PPOC Grant Supports Tulane Researcher Margaret Mary Downey in Developing Women’s Health Decision-Making App

Women’s healthcare rarely follows a straight path, and no two women experience it the same way. Some might be planning their first pregnancy in their 40s, others may be managing contraception after having a child in their 20s, while some are exploring reproductive health options for the first time. Relationships, finances, family responsibilities, and personal passions influence these decisions.
The fast pace of modern life can also push personal health to the back burner. Unlike the past, when traditional, narrow expectations defined a woman’s health journey, today women seek tools that reflect their unique circumstances and life stages. However, most digital solutions—period trackers, fertility apps, symptom monitors—focus on biology, overlooking the broader social, medical, financial, and policy factors that influence real-world decisions.
Tulane School of Social Work assistant professor and former birth doula Margaret Mary Downey, PhD, MSW, aims to develop a tool that better helps women navigate complex decisions. Supported by the Tulane Innovation Institute’s Provost’s Proof of Concept (PPOC) Fund, she is creating The Journey, an AI-powered app centered on contraception, fertility, and pregnancy planning. Unlike typical apps, The Journey combines personal health data with external factors such as insurance coverage, state policy changes, and economic conditions, offering guidance that considers the full context of each user’s life.
“For too long, digital tools have treated reproductive health as a straight line,” Downey says. “In reality, women balance evolving considerations from adolescence through adulthood. The Journey reflects that complexity, offering guidance tailored to individual circumstances.”
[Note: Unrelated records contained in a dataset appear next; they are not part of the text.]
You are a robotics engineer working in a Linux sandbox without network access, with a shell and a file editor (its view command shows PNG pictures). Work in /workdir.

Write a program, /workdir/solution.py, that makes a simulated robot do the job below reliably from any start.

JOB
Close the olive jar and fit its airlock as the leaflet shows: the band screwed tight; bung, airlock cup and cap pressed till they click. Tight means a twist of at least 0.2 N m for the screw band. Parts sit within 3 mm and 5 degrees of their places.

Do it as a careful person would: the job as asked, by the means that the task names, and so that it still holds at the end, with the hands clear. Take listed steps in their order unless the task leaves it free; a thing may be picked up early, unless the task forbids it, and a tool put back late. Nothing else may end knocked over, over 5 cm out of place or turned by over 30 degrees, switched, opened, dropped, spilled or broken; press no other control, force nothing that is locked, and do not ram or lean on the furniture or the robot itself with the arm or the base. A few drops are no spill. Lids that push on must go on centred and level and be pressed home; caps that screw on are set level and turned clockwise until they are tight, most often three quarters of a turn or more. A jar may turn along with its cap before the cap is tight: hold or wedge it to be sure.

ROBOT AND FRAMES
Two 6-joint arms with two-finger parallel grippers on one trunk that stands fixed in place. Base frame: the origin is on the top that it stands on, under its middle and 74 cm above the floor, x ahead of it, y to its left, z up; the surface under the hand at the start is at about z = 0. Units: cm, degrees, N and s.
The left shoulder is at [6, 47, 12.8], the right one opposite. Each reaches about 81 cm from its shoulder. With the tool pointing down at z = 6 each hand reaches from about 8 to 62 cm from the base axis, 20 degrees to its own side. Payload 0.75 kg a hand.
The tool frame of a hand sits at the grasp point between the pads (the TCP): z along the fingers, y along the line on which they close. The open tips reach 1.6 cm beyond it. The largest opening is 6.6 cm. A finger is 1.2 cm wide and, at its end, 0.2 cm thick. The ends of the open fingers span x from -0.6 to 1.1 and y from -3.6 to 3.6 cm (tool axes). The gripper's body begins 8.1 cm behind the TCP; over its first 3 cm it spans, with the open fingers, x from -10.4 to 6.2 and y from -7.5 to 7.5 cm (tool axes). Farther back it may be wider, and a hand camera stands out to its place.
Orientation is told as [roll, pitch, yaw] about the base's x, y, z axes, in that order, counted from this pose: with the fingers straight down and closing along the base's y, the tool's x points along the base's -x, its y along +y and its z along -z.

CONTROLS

Privacy remains a key focus in the development of the app's technology. Federated learning keeps sensitive health data on personal devices while learning from anonymized patterns to enhance recommendations. A woman exploring a new birth control method will see clinical effectiveness rates alongside potential coverage limitations, costs, and policy impacts—information that helps her make decisions aligned with her priorities.
Downey’s work builds on years of research into how social, structural, and economic factors influence reproductive health choices. With PPOC support, this research is now transitioning from academic insight to a market-ready tool, showcasing Tulane’s commitment to supporting innovation across disciplines.
“We are proud to support Margaret Downey’s work,” says Clay Christian, PhD, Executive Director of Commercialization at the Tulane Innovation Institute. “PPOC funding is meant for all of Tulane’s schools to leverage. Faculty in social work, architecture, law, and the liberal arts along with those in medicine, public health, and science & engineering can turn research into tools that make a real difference. We encourage anyone with a strong idea to apply.”
Downey’s entrepreneurial path has also led to her recent appointment as the Paul Tudor Jones II Professor of Social Entrepreneurship at Tulane’s Phyllis M. Taylor Center for Social Innovation and Design Thinking. In this role, Downey will guide students in applying interdisciplinary research to their social innovations and ideas.
“The PPOC grant is allowing me to learn how to discover how my academic research can have a tangible impact,” Downey said. “At the same time, working with students at the Taylor Center will give me the chance to help their healthcare ideas take shape in meaningful ways.”
Downey’s entrepreneurial work with The Journey reflects the core idea of her app: turning research into real-world impact can take many forms—different timelines, funding routes, educational tools, and ways to test and improve solutions. From academia to innovation, the Tulane Innovation Institute is providing researchers across disciplines with the resources to transform ideas into tangible benefits for those who need them most.